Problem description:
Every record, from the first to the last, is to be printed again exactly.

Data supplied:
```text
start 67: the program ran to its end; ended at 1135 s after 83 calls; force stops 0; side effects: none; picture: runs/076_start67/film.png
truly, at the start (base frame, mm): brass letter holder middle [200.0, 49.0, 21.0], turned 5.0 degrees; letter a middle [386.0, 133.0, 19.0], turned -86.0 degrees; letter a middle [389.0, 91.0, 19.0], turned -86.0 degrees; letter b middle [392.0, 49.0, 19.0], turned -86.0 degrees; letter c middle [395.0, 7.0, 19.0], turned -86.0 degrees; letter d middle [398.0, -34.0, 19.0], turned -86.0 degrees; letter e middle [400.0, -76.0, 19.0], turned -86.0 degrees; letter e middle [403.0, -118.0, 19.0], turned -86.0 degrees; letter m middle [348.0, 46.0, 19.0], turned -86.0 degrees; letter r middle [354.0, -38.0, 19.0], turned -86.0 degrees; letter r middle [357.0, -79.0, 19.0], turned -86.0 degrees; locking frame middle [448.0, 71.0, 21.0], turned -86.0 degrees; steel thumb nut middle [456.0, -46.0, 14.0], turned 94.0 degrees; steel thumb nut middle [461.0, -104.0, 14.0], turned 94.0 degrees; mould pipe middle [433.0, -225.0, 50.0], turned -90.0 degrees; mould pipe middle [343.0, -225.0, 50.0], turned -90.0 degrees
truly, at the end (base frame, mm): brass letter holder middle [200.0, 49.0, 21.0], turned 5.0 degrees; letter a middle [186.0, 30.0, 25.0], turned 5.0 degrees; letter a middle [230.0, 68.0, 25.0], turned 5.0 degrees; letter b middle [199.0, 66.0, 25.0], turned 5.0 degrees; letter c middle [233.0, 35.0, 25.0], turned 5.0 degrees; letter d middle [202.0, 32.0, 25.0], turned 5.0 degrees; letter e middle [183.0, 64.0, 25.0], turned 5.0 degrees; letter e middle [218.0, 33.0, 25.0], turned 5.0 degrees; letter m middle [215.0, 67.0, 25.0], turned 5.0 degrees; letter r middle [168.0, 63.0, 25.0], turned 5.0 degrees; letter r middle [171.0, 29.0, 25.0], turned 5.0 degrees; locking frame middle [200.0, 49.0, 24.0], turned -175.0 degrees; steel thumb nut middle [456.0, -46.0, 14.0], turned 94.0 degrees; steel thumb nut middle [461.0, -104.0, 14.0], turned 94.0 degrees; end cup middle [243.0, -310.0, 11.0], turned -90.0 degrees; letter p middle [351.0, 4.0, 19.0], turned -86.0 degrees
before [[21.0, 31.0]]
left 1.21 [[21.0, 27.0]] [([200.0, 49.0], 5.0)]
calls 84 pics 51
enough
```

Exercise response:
```text
start 67: the program ran to its end; ended at 1135 s after 83 calls; force stops 0; side effects: none; picture: runs/076_start67/film.png
truly, at the start (base frame, mm): brass letter holder middle [200.0, 49.0, 21.0], turned 5.0 degrees; letter a middle [386.0, 133.0, 19.0], turned -86.0 degrees; letter a middle [389.0, 91.0, 19.0], turned -86.0 degrees; letter b middle [392.0, 49.0, 19.0], turned -86.0 degrees; letter c middle [395.0, 7.0, 19.0], turned -86.0 degrees; letter d middle [398.0, -34.0, 19.0], turned -86.0 degrees; letter e middle [400.0, -76.0, 19.0], turned -86.0 degrees; letter e middle [403.0, -118.0, 19.0], turned -86.0 degrees; letter m middle [348.0, 46.0, 19.0], turned -86.0 degrees; letter r middle [354.0, -38.0, 19.0], turned -86.0 degrees; letter r middle [357.0, -79.0, 19.0], turned -86.0 degrees; locking frame middle [448.0, 71.0, 21.0], turned -86.0 degrees; steel thumb nut middle [456.0, -46.0, 14.0], turned 94.0 degrees; steel thumb nut middle [461.0, -104.0, 14.0], turned 94.0 degrees; mould pipe middle [433.0, -225.0, 50.0], turned -90.0 degrees; mould pipe middle [343.0, -225.0, 50.0], turned -90.0 degrees
truly, at the end (base frame, mm): brass letter holder middle [200.0, 49.0, 21.0], turned 5.0 degrees; letter a middle [186.0, 30.0, 25.0], turned 5.0 degrees; letter a middle [230.0, 68.0, 25.0], turned 5.0 degrees; letter b middle [199.0, 66.0, 25.0], turned 5.0 degrees; letter c middle [233.0, 35.0, 25.0], turned 5.0 degrees; letter d middle [202.0, 32.0, 25.0], turned 5.0 degrees; letter e middle [183.0, 64.0, 25.0], turned 5.0 degrees; letter e middle [218.0, 33.0, 25.0], turned 5.0 degrees; letter m middle [215.0, 67.0, 25.0], turned 5.0 degrees; letter r middle [168.0, 63.0, 25.0], turned 5.0 degrees; letter r middle [171.0, 29.0, 25.0], turned 5.0 degrees; locking frame middle [200.0, 49.0, 24.0], turned -175.0 degrees; steel thumb nut middle [456.0, -46.0, 14.0], turned 94.0 degrees; steel thumb nut middle [461.0, -104.0, 14.0], turned 94.0 degrees; end cup middle [243.0, -310.0, 11.0], turned -90.0 degrees; letter p middle [351.0, 4.0, 19.0], turned -86.0 degrees
before [[21.0, 31.0]]
left 1.21 [[21.0, 27.0]] [([200.0, 49.0], 5.0)]
calls 84 pics 51
enough
```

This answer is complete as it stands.